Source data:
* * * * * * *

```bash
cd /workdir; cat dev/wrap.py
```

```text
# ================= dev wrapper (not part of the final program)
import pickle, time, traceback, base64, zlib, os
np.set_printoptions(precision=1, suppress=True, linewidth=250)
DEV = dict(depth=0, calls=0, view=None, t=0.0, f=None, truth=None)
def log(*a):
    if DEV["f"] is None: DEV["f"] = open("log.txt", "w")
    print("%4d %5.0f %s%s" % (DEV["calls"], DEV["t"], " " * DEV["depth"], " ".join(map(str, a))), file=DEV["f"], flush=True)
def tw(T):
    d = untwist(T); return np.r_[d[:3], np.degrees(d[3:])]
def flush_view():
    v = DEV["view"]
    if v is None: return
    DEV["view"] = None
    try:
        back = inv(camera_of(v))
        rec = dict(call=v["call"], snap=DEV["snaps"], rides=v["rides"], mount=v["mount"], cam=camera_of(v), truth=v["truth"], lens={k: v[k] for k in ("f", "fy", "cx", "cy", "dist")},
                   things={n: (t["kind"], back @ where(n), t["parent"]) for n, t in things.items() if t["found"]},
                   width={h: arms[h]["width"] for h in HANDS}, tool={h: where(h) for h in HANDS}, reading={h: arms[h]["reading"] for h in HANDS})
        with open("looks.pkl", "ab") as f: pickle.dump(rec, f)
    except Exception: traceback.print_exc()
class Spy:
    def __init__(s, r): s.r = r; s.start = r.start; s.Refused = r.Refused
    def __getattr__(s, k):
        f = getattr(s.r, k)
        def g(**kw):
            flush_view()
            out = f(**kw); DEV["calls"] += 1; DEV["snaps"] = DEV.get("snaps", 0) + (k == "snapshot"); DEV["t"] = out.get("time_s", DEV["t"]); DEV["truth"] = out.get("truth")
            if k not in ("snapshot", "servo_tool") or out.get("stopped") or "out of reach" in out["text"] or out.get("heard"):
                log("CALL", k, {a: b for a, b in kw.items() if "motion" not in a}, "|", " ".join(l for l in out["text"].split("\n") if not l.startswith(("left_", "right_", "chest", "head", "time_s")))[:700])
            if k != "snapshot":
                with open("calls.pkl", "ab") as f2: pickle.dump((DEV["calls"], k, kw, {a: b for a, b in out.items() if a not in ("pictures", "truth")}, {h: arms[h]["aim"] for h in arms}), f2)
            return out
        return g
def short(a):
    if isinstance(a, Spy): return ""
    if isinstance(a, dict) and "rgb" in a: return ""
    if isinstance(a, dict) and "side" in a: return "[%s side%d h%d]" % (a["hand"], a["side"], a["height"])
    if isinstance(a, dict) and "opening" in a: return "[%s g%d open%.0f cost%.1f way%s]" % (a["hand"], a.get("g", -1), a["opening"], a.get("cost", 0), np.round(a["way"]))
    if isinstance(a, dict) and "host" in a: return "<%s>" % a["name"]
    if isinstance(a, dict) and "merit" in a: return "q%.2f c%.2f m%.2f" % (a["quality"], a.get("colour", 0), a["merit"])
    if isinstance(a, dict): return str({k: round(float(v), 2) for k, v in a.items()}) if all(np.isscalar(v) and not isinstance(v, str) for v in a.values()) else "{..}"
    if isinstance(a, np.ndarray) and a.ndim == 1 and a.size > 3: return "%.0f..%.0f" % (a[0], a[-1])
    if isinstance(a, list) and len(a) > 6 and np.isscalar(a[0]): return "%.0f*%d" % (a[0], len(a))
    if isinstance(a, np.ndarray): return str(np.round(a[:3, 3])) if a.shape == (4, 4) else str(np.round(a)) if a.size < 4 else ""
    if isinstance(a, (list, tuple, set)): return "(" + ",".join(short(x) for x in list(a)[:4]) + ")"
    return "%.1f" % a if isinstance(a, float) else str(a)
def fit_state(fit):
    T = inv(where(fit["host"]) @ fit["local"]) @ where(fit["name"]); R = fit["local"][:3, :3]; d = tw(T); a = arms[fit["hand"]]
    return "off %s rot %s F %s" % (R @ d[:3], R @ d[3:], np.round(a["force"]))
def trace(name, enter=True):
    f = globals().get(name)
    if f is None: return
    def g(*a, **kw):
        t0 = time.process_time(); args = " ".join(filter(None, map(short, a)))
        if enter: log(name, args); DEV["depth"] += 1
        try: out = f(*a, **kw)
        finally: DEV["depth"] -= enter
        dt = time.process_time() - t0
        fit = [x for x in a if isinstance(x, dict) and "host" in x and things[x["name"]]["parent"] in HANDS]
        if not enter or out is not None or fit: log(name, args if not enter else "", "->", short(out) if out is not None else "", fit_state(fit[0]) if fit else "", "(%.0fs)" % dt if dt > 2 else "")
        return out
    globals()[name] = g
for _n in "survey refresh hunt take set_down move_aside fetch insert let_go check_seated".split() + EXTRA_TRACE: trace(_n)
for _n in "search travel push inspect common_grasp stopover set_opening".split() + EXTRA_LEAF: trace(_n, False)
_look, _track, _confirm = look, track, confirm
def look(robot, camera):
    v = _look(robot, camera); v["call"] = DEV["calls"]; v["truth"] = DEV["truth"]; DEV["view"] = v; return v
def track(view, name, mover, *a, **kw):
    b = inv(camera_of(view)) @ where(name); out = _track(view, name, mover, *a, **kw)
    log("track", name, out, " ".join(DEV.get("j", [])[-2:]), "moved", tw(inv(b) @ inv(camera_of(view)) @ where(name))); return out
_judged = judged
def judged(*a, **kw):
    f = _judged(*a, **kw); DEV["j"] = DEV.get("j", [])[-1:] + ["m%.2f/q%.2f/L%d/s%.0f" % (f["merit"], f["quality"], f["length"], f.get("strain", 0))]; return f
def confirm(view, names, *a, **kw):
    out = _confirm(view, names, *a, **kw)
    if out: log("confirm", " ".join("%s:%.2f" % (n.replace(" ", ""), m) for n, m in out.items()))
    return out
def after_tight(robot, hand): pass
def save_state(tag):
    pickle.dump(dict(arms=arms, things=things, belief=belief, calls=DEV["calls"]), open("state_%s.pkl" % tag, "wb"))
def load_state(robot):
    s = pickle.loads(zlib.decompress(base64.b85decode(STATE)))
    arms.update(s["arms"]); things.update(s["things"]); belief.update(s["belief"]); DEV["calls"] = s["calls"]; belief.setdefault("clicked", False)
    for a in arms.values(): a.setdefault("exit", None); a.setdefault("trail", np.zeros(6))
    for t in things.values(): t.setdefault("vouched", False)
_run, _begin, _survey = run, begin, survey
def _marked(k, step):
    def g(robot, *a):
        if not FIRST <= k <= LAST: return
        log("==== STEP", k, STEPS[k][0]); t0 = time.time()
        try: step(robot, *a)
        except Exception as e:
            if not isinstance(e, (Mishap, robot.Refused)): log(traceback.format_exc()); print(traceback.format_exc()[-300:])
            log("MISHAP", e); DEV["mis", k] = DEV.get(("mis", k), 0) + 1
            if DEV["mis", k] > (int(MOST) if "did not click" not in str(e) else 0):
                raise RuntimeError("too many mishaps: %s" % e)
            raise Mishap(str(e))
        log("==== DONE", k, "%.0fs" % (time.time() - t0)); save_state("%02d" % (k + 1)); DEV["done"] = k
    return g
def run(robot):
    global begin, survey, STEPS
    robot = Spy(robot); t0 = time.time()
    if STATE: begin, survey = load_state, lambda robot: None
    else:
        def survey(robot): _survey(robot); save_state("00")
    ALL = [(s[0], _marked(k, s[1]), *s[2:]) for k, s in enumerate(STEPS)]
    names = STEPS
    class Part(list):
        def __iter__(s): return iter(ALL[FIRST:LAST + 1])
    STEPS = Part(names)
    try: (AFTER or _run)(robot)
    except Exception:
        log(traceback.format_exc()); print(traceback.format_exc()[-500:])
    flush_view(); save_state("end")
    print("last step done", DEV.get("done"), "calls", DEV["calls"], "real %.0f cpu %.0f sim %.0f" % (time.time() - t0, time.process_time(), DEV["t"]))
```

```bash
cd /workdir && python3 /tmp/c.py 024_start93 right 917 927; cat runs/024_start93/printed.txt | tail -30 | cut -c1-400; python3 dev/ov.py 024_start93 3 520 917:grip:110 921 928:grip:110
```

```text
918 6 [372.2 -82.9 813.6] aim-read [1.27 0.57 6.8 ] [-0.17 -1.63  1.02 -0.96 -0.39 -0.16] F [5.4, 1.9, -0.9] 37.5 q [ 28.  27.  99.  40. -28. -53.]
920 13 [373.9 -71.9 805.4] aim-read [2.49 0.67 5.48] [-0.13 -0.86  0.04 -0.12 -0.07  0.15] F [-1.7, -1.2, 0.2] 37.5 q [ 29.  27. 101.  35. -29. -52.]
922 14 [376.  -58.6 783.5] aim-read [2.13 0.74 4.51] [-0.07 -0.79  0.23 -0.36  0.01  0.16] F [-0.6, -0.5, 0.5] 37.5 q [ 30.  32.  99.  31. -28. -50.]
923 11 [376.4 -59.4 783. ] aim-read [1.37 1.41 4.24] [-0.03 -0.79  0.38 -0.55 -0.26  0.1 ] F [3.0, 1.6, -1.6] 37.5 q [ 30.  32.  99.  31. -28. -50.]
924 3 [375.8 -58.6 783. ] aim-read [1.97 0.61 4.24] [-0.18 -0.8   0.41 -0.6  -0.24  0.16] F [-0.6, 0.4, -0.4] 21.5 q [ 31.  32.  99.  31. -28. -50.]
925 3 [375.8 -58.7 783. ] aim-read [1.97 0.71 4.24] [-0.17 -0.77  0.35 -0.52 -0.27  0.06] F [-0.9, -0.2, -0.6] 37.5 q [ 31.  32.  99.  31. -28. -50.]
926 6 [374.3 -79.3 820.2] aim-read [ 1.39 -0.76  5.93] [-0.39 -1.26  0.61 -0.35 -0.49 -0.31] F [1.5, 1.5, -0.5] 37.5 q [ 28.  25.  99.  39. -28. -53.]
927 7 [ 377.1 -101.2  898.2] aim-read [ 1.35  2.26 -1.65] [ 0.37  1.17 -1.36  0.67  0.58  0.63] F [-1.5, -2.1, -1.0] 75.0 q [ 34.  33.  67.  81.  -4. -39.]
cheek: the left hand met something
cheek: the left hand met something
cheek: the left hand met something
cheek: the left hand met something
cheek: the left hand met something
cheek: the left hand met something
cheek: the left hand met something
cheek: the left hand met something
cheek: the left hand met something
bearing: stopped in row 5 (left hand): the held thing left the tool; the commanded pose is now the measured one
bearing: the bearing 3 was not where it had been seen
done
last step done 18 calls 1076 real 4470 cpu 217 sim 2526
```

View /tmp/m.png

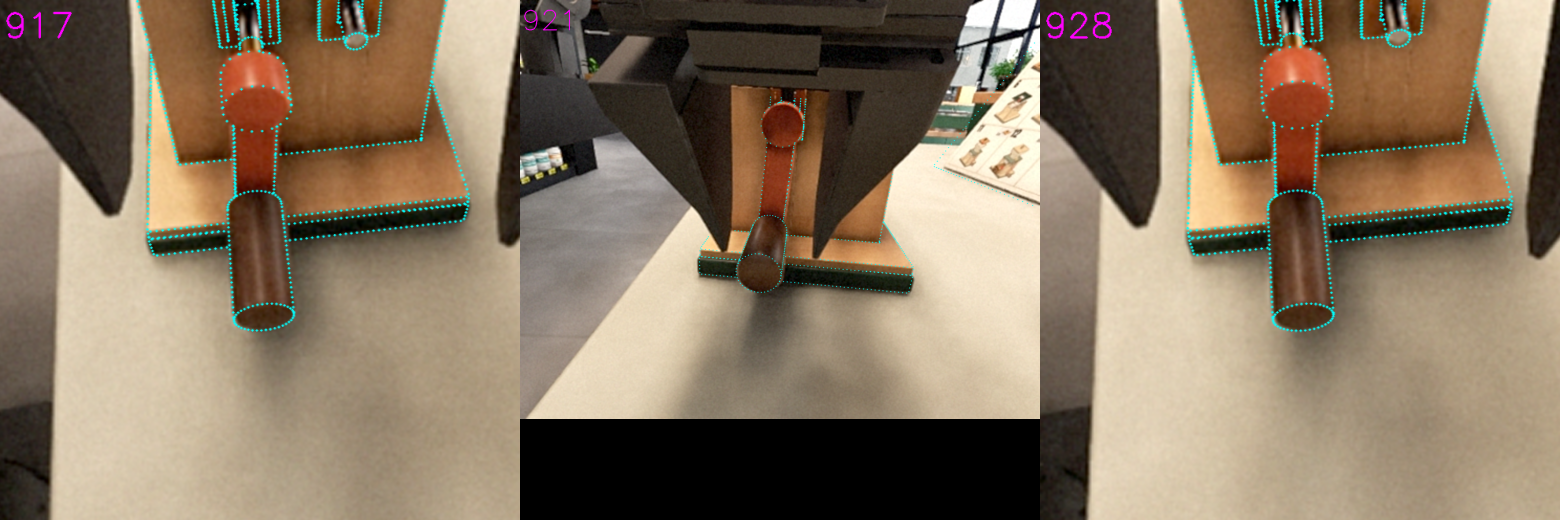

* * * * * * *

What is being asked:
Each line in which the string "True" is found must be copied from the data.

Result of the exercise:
np.set_printoptions(precision=1, suppress=True, linewidth=250)
    print("%4d %5.0f %s%s" % (DEV["calls"], DEV["t"], " " * DEV["depth"], " ".join(map(str, a))), file=DEV["f"], flush=True)
def trace(name, enter=True):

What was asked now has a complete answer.